L. monocytogenes expresses several virulence proteins [15], including Internalin A (InlA), which promotes bacterial adhesion and invasion of the host cell [15]. InlA possesses N-terminal AZD8931 chemical structure leucine-rich repeats that facilitate anchoring to the bacterial cell wall, while the most distal extracellular

domain binds to E-cadherin, which is crucial for host cell–cell adhesion and maintenance of tissue architecture. Both pathogenic and non-pathogenic Listeria species can be found in the same environment or food [16]. However, when an enrichment step is used, the non-pathogenic species may overgrow and outcompete L. monocytogenes[17–19], leading to false-negative AZD2171 supplier results. L. innocua is the most frequently found bacteria in Listeria-contaminated foods [17, 20], thus presenting a challenge for the specific capture and detection of pathogenic Listeria[21]. Hence, it is essential to develop methods that are capable of detecting pathogenic species in the presence of non-pathogenic species. Immunological approaches to detect pathogens in food are attractive; however, assay performance depends

on the quality and specificity of the antibodies used [14, 22]. For detection of Listeria, two types of assay specificities are desired: Listeria genus- or L. monocytogenes-specific tests. Anti-Listeria antibodies available from research laboratories or commercial vendors are associated with problems of low affinity [23], reaction to heterologous antigens [24, 25], lack of reaction towards all serotypes of L.

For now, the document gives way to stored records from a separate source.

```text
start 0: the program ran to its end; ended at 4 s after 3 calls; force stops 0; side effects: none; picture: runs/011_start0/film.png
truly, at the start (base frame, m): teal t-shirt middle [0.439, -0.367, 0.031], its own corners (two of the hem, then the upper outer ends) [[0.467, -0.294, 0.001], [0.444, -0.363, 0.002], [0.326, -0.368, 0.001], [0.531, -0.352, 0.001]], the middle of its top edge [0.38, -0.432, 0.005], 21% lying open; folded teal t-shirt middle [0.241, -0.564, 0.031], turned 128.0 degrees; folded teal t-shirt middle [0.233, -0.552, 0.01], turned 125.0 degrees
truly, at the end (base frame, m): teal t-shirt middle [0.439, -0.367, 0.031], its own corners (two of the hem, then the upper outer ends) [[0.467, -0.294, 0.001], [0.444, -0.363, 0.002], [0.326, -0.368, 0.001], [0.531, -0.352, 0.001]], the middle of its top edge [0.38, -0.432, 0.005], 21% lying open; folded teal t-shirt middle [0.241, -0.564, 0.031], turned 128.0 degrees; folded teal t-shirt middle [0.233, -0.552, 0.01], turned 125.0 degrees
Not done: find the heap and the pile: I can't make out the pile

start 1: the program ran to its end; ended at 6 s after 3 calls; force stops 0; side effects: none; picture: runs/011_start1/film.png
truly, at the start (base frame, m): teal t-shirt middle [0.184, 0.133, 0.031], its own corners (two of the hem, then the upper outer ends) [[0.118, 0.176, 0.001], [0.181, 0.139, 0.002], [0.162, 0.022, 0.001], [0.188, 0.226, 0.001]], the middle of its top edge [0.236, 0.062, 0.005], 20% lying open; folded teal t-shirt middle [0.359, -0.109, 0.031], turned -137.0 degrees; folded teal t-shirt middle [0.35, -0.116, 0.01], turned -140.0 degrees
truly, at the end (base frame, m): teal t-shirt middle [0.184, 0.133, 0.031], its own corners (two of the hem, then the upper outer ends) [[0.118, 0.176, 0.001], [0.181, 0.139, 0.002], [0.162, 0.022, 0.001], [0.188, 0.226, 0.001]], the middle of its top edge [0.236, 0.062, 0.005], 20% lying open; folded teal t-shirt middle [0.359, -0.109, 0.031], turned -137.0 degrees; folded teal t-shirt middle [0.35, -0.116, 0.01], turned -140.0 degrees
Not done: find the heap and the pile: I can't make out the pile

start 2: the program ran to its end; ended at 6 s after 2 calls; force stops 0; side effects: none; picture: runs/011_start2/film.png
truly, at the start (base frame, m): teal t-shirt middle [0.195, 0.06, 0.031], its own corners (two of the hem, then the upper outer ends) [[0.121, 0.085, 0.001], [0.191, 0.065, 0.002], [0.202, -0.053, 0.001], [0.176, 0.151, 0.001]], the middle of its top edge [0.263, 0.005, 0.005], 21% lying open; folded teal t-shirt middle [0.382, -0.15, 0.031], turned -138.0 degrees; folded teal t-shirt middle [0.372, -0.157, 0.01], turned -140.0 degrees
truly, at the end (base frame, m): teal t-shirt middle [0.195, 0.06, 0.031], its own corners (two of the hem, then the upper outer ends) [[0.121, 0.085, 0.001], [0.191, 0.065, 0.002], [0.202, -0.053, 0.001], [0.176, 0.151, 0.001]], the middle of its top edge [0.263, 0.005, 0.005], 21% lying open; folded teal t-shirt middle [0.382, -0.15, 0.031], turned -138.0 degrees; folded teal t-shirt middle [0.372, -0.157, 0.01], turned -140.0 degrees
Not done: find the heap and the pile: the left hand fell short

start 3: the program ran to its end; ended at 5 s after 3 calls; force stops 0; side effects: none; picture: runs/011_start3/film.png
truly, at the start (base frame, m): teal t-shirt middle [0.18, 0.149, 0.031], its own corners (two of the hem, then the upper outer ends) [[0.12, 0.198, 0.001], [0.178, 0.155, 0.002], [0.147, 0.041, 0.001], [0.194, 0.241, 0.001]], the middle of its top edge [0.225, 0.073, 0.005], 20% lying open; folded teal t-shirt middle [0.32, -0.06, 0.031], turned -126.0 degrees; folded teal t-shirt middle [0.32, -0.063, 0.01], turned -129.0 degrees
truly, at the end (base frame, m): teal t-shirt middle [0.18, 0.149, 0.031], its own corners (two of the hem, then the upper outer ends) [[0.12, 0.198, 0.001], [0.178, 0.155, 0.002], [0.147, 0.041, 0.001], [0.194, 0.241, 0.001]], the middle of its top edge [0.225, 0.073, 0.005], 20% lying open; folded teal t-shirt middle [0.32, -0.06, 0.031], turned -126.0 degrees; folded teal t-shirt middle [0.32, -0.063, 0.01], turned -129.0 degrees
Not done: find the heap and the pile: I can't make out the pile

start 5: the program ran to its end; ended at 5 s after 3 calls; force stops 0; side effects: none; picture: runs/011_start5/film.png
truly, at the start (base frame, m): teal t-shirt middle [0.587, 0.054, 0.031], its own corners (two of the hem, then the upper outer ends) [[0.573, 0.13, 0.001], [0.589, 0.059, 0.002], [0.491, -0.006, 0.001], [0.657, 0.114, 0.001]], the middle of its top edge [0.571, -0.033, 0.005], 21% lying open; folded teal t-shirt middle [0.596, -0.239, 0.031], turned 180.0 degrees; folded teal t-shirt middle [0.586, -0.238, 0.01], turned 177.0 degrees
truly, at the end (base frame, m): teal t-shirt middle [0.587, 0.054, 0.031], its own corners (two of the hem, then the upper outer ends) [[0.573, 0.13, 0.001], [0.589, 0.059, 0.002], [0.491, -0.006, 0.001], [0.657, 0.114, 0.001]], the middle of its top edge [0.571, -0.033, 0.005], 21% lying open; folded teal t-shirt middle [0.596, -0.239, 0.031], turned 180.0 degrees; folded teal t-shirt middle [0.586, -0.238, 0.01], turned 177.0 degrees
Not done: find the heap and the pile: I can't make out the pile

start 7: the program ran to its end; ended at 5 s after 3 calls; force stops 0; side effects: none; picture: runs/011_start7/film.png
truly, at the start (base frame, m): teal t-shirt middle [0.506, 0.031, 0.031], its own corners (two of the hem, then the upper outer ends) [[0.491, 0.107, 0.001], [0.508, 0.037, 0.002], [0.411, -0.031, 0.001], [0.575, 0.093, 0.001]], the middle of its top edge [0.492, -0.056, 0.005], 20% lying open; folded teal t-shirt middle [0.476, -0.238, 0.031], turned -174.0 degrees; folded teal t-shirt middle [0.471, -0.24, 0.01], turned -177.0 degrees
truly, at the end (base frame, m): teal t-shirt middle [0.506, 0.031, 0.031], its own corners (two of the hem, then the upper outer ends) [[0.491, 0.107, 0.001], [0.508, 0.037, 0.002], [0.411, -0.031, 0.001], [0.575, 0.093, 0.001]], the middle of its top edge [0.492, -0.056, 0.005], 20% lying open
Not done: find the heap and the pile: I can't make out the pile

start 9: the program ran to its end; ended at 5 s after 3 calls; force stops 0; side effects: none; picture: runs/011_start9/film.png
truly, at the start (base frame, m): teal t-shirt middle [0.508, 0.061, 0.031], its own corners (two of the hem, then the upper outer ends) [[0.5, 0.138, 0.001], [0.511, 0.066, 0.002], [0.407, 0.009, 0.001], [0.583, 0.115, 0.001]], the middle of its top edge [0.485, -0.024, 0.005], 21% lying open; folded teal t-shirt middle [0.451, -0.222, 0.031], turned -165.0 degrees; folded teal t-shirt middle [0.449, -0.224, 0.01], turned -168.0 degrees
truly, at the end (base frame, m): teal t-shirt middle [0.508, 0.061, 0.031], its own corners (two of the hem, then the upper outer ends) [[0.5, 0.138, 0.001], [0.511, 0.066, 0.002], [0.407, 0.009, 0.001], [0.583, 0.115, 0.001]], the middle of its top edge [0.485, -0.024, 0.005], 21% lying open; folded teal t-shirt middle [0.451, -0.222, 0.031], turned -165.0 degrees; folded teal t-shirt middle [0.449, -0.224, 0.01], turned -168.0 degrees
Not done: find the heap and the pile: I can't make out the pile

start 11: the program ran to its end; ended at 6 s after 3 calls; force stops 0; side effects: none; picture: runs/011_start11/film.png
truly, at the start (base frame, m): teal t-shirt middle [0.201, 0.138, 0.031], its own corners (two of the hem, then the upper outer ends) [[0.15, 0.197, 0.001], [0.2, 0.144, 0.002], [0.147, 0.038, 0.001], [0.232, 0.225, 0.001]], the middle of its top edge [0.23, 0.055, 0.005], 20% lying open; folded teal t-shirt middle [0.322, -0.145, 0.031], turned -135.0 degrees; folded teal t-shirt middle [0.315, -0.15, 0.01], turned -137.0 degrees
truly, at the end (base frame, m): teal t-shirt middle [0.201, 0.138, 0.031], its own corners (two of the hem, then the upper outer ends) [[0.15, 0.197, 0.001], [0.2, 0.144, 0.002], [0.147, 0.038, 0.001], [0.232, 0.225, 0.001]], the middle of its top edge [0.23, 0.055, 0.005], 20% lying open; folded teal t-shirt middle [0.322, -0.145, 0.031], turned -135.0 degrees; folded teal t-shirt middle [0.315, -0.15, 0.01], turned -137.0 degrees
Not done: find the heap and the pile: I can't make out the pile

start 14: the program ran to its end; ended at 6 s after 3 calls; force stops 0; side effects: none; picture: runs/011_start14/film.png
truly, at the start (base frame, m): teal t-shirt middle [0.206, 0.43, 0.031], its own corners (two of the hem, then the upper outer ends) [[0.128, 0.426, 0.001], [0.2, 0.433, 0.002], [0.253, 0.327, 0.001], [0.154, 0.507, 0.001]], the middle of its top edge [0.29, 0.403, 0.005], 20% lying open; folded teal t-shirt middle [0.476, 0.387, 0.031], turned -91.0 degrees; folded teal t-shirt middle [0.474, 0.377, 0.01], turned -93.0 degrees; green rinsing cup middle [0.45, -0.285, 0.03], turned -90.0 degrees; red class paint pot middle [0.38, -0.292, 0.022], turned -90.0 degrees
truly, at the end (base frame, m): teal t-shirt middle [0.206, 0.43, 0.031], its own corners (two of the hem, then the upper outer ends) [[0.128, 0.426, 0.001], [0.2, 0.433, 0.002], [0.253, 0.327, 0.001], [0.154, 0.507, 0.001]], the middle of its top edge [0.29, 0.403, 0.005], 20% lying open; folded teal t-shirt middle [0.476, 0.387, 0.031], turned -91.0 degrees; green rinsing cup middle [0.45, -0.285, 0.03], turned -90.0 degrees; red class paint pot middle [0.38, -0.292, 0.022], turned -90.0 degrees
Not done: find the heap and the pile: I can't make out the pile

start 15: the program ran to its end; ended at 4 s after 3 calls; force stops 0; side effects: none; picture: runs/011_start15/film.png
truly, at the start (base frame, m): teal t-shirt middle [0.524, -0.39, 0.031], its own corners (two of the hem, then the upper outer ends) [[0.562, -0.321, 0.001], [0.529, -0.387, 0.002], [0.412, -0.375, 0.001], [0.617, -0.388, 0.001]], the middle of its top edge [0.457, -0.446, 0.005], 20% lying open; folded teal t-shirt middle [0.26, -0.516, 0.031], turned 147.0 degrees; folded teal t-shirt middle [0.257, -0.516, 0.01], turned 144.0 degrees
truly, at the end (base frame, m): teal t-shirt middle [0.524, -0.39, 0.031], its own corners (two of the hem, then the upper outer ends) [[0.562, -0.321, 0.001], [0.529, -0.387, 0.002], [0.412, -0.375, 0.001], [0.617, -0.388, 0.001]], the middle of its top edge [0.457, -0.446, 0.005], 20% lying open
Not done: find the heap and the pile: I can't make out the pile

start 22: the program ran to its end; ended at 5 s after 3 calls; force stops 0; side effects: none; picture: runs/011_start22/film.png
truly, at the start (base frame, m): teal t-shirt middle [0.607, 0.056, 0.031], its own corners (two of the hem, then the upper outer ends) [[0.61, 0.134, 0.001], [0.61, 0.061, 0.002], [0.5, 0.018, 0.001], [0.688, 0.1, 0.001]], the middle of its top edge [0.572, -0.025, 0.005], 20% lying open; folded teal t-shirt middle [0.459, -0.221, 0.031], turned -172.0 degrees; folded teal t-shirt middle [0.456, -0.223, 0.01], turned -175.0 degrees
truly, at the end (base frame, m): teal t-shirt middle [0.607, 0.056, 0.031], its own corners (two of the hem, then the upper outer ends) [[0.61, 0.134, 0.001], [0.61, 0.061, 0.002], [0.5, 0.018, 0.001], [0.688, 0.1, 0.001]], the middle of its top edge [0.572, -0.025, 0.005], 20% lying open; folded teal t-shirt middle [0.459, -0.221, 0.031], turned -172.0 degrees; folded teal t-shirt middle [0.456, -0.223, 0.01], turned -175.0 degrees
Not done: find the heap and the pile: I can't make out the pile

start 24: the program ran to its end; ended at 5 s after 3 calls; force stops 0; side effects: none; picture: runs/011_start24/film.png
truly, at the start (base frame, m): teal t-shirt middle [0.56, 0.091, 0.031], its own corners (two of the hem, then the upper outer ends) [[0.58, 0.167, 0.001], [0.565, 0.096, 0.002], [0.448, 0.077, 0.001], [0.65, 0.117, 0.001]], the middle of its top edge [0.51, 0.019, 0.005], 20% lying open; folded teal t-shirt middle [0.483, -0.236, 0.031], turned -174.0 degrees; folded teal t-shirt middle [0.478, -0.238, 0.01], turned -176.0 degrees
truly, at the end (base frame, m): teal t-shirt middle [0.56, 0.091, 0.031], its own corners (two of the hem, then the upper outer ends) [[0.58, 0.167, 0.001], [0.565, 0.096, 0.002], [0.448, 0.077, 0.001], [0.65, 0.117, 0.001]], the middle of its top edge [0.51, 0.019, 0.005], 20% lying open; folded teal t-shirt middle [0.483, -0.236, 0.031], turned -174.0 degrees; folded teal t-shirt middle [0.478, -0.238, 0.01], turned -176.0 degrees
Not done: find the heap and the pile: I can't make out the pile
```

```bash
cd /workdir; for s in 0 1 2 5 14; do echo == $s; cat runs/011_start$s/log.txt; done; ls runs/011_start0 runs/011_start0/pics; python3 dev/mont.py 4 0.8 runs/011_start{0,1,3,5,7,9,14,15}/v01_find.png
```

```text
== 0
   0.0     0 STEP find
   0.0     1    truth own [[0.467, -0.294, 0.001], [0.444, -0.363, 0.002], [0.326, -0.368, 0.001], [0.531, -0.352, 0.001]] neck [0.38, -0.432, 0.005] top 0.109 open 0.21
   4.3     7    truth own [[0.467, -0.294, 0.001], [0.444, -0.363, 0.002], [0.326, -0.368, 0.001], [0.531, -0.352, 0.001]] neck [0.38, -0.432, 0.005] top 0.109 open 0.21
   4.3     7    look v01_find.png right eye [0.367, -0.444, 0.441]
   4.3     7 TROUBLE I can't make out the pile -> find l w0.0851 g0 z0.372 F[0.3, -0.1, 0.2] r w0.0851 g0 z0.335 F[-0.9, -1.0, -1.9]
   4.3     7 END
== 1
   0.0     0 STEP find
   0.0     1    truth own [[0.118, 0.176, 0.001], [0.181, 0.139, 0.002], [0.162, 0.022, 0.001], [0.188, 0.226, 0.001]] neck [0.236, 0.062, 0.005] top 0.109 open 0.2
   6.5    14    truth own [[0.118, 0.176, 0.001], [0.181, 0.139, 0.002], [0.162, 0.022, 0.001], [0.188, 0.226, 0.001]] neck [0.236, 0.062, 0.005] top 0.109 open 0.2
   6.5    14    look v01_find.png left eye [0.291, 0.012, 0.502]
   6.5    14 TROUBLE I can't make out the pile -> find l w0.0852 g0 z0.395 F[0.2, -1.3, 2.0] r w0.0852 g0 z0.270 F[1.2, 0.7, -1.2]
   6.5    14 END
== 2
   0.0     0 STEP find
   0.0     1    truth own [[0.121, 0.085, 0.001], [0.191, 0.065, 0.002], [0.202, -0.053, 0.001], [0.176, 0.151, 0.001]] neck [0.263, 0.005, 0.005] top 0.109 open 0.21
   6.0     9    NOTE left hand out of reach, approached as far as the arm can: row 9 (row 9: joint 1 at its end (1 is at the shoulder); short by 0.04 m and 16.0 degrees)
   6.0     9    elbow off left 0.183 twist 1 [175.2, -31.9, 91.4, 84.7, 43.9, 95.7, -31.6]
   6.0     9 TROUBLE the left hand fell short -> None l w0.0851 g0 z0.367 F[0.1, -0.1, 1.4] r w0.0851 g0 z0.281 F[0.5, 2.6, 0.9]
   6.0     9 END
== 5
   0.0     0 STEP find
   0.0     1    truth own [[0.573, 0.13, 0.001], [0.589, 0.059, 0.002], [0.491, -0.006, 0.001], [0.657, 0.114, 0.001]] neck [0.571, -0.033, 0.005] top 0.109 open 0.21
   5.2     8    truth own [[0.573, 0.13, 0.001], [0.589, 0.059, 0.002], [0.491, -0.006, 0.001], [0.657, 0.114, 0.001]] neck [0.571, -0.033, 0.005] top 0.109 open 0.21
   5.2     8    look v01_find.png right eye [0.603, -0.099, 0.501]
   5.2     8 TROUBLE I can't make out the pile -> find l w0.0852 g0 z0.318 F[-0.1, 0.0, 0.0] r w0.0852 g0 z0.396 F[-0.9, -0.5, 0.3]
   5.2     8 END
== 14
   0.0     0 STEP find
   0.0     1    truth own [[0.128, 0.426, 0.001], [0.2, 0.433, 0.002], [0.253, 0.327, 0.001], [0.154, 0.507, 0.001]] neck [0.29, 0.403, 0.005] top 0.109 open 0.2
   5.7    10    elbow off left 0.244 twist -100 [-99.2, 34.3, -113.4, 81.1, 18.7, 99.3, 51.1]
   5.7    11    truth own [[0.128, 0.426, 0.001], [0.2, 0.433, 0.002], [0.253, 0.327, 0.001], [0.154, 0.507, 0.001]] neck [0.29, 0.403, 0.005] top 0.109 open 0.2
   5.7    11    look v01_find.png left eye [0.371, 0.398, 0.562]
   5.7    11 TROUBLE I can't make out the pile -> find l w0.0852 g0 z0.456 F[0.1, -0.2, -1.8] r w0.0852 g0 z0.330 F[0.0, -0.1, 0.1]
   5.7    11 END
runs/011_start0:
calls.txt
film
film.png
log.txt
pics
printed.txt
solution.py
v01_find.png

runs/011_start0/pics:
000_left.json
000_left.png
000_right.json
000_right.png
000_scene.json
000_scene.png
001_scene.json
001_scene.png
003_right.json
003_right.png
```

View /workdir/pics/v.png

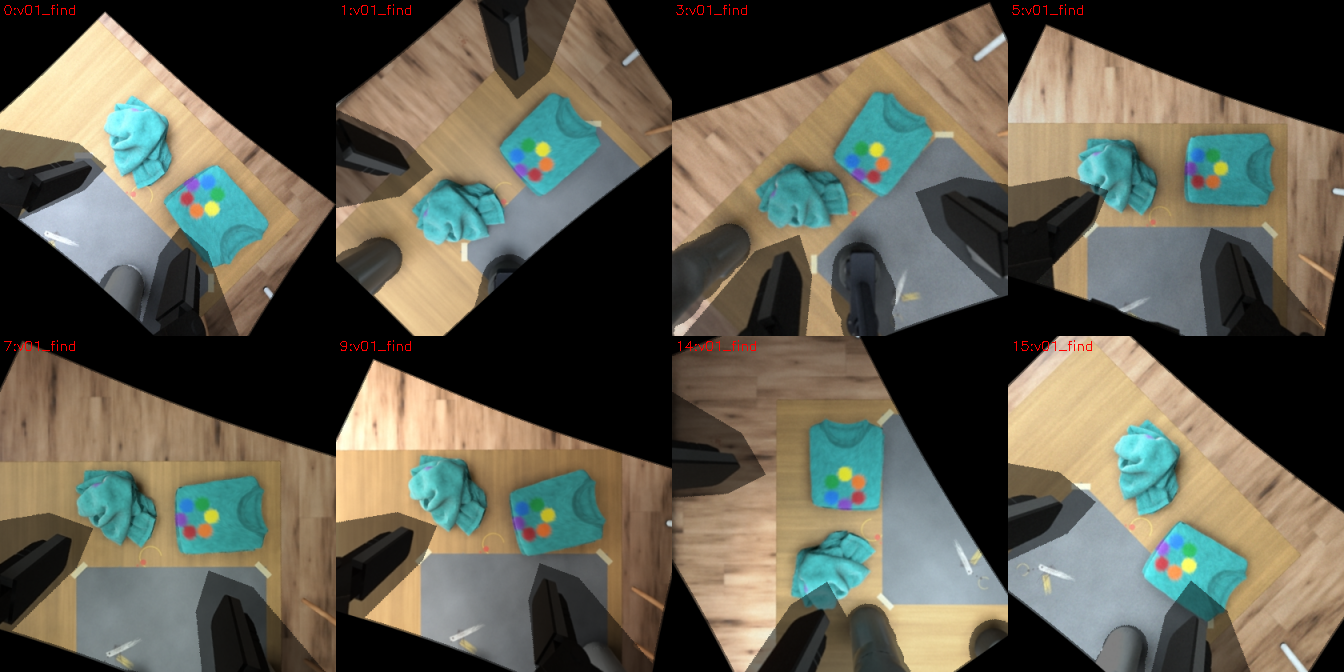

monocytogenes[23, 26–28], lack of reaction due to physiological stress induced by growth media or assay parameters [29, 30], LY3023414 clinical trial and lack of compatibility with certain bioassay platforms [14, 22, 31]. Thus, there is a need for continued efforts to produce high-quality antibodies. The recovery of low numbers of pathogens from complex food matrices also impedes their rapid and sensitive detection [31, 32]. Antibodies are routinely used as affinity ligands to separate and concentrate the target analyte from sample matrices using paramagnetic beads (PMBs) [31–34] and also as recognition or reporter molecules on immunoassay platforms [31, 35, 36]. The PMB-captured cells may be presumptively identified by plating them on selective or differential media [37], or their identity may be confirmed O-methylated flavonoid by PCR [38, 39], flow cytometry [40], or cytotoxicity assay [41]. The use of a biosensor to detect cells captured by immunomagnetic separation (IMS) is an attractive approach due to increased speed, accuracy, and detection of a low number of targets [34, 42, 43]. Fiber-optic sensors utilize laser excitation to generate an evanescent wave in order to quantify biomolecules immobilized on an optical waveguide [31, 44, 45]. A capture antibody is immobilized on the waveguide and a fluorescent (Cyanine 5 or Alexa Fluor 647)-labeled second antibody is used as a reporter for the target analyte.